5) Questioni di sicurezza nazionale: Obama, specialmente negli ultimi mesi, viene spesso criticato per aver gestito male i problemi relativi alla guerra civile siriana e al contenimento dell’avanzata dello Stato Islamico. Spiega Krugman:
«Soprattutto in politica estera, Obama si è comportato essenzialmente come un “normale” presidente post-Vietnam: ha evitato di utilizzare truppe di terra e anzi ha cercato di ritirarle evadendo precedenti accordi, preferendo bombardare dall’alto chi ostruiva o minacciava gli interessi americani. Ha anche difeso le prerogative dell’NSA e della pervasività dello stato in generale»

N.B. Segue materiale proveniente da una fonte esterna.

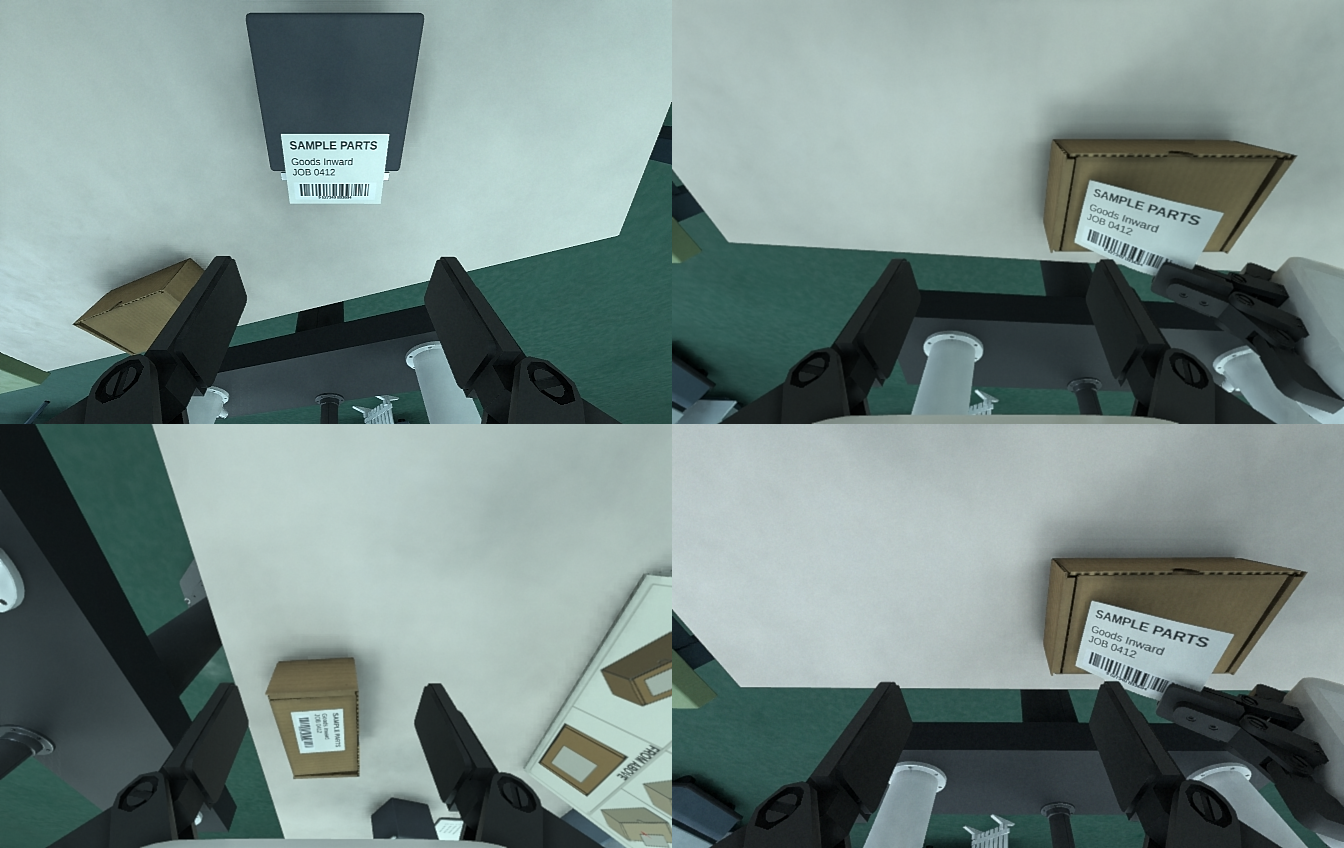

Il fatto, secondo Krugman, è che se al posto di Obama ci fosse stato qualcun altro le cose sarebbero potute andare molto peggio.
«Se anche Obama fosse un presidente nella norma per quanto riguarda la sicurezza nazionale, questo è un grande passo avanti considerando chi abbiamo avuto prima e cosa sarebbe successo se John McCain e Mitt Romney fossero diventati presidenti. È difficile essere entusiasti di una politica così poco interventista, ma è d’obbligo confrontarla con quella che poteva essere la sua alternativa»
6) Cambiamento sociale: in questi anni, spiega Krugman, gli Stati Uniti sono diventati una nazione «più aperta e tollerante». Il problema è che Barack Obama, sul tema, «è stato più un follower che un leader». Ma di nuovo, Krugman invita a non dare per scontata una cosa del genere, implicando che le cose sarebbero state ben diverse se un altro presidente si fosse messo di traverso. In questo modo, inoltre, l’intero Partito Democratico statunitense ha potuto accogliere temi come il riconoscimento dei diritti delle donne e degli omosessuali, uscendo dallo stallo degli scorsi decenni e vincendo battaglie politiche che sembravano proibitive.
Conclude Krugman:
«Non mi interessa che Obama non abbia mantenuto le radiose promesse del 2008, e ancora meno mi interessa il suo tasso di popolarità. Resta il fatto che alla fine di chiacchiere ed eventi, abbia ottenuto davvero un sacco di cose».